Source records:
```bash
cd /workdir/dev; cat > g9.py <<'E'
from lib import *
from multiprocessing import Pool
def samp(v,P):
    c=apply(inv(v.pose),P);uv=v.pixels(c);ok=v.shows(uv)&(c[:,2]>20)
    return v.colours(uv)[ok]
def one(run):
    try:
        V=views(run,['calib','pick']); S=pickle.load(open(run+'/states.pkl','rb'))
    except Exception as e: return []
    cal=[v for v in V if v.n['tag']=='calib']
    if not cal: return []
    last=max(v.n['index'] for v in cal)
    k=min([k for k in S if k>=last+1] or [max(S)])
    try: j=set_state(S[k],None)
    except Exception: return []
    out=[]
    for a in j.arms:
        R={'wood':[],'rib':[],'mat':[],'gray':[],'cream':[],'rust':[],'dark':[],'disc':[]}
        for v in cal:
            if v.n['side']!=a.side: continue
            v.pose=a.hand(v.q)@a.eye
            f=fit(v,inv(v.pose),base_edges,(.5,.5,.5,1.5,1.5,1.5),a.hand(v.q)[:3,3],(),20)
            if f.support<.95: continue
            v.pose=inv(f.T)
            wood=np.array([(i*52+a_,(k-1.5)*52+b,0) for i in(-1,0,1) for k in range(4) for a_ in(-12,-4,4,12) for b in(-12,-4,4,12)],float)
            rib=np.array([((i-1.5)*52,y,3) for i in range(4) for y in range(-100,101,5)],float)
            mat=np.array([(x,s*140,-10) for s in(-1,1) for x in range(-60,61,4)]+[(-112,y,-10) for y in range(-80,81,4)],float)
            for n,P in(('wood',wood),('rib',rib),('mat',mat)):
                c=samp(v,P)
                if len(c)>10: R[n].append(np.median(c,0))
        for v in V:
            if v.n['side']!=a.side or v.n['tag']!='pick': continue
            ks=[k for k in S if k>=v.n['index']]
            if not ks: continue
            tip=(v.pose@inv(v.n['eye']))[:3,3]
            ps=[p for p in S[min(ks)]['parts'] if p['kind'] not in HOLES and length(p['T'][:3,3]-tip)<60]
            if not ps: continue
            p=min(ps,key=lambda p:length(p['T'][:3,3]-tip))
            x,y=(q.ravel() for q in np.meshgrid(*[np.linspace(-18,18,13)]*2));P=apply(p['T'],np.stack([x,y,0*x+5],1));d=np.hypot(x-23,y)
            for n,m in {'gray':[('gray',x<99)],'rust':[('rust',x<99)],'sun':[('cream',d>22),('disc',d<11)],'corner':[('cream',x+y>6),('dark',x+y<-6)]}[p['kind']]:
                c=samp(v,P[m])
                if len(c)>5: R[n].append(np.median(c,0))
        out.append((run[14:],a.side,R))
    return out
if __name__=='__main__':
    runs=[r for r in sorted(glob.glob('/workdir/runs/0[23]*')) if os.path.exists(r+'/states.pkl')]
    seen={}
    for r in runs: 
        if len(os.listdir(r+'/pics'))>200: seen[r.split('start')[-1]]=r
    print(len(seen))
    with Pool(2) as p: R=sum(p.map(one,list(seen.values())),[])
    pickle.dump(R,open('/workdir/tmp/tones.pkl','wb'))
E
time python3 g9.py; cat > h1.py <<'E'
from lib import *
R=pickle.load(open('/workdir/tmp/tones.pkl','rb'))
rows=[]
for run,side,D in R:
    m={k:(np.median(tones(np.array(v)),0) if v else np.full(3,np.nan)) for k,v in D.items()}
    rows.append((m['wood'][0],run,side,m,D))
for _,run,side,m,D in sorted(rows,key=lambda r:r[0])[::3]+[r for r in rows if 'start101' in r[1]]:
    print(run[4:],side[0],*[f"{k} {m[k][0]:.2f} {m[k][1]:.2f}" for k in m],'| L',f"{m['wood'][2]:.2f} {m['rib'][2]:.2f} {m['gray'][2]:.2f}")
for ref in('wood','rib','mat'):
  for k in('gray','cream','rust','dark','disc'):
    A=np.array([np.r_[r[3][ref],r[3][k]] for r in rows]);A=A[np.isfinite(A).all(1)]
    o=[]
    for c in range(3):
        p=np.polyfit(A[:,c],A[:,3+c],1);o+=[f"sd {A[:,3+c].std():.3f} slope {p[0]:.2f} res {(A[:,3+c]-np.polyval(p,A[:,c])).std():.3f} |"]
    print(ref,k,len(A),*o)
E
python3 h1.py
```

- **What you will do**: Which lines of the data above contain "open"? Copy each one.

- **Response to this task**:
        V=views(run,['calib','pick']); S=pickle.load(open(run+'/states.pkl','rb'))
    pickle.dump(R,open('/workdir/tmp/tones.pkl','wb'))
R=pickle.load(open('/workdir/tmp/tones.pkl','rb'))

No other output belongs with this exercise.